Response to seabeyond (Original post)

 

seabeyond

(110,159 posts)
44. do you know what name removed said? that hunts down an old OP (that i LOVE) only
Thu Dec 18, 2014, 09:06 AM
Dec 2014

to be kicked off du for the umpteenth time?

and thanks.

here lately? more disgusted witht he hypocrisy than brave, lol

thanks marble

 

seabeyond

(110,159 posts)
46. i love this thread. he made me re read. and i kept saying yup. right on. lol
Thu Dec 18, 2014, 12:42 PM
Dec 2014

now others have an opportunity to read. and say yep.

hope you are having a good holiday season.

i love this time of year.

ismnotwasm

(42,478 posts)
47. It was bad
Thu Dec 18, 2014, 12:48 PM
Dec 2014

I didn't know you loved this thread-- I've been posting to down thread it a bit, now it looks as though I'll kick it.
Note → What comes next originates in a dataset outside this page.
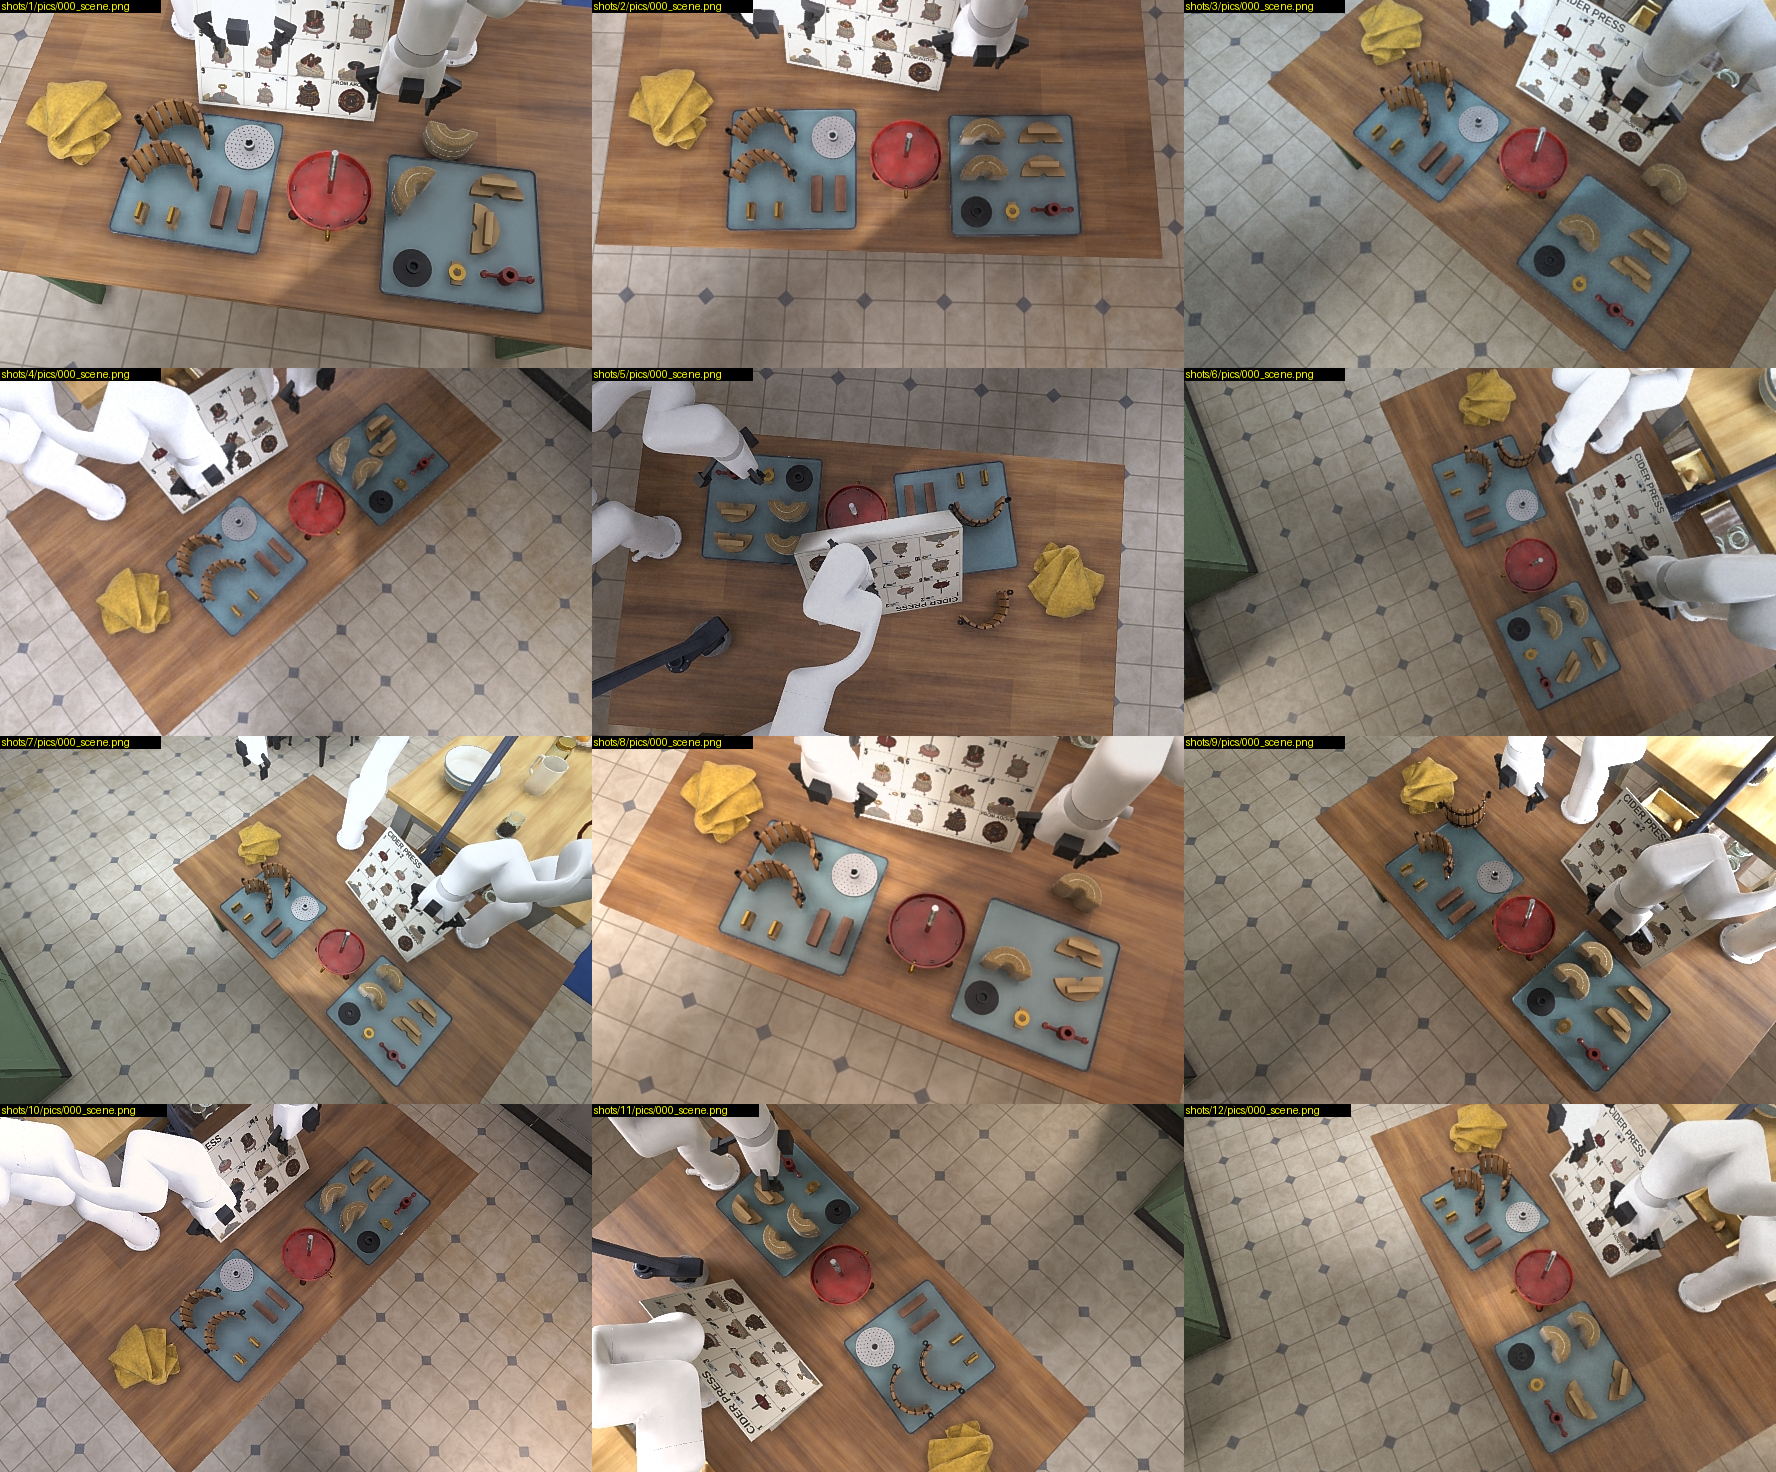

This was during the time I took a DU break because Iverglas was gone when I came back

 

seabeyond

(110,159 posts)
48. i love listening to you
Thu Dec 18, 2014, 01:16 PM
Dec 2014

i am not doing a lot of interacting now... hope you are having a good holiday, too. lol

mercuryblues

(15,269 posts)
49. LOL
Thu Dec 18, 2014, 01:34 PM
Dec 2014

I didn't even notice the dates and thought it was current. Only when I saw RQ posts (and no one welcomed her back) did I check the dates. I also commented on the other thread.

Yeah this thread was a great read.

ismnotwasm

(42,478 posts)
51. Hey you!
Thu Dec 18, 2014, 02:19 PM
Dec 2014

It is a great read. I guess when the troll comes back to kick it again we'll throw him a feminist party

GitRDun

(1,846 posts)
52. Women do it as well, and that's not good either
Thu Dec 18, 2014, 03:28 PM
Dec 2014

My son works at a Southern WI retail outlet with 90% women.

While I had always thought this topic was largely a male issue, he has reported being touched inappropriately, stared at for long periods, etc. by more than a few of his colleagues, supervisors.

He even had to ask to not work with one particular woman who was relentless in her unwanted attentions.

The bottom line for me is objectification of ANYONE is wrong. As parents we should raise our kids to understand this.

ismnotwasm

(42,478 posts)
53. It is a largely male issue
Thu Dec 18, 2014, 03:44 PM
Dec 2014

That doesn't make what happened to your son less wrong. And you are absolutely right, education is the key.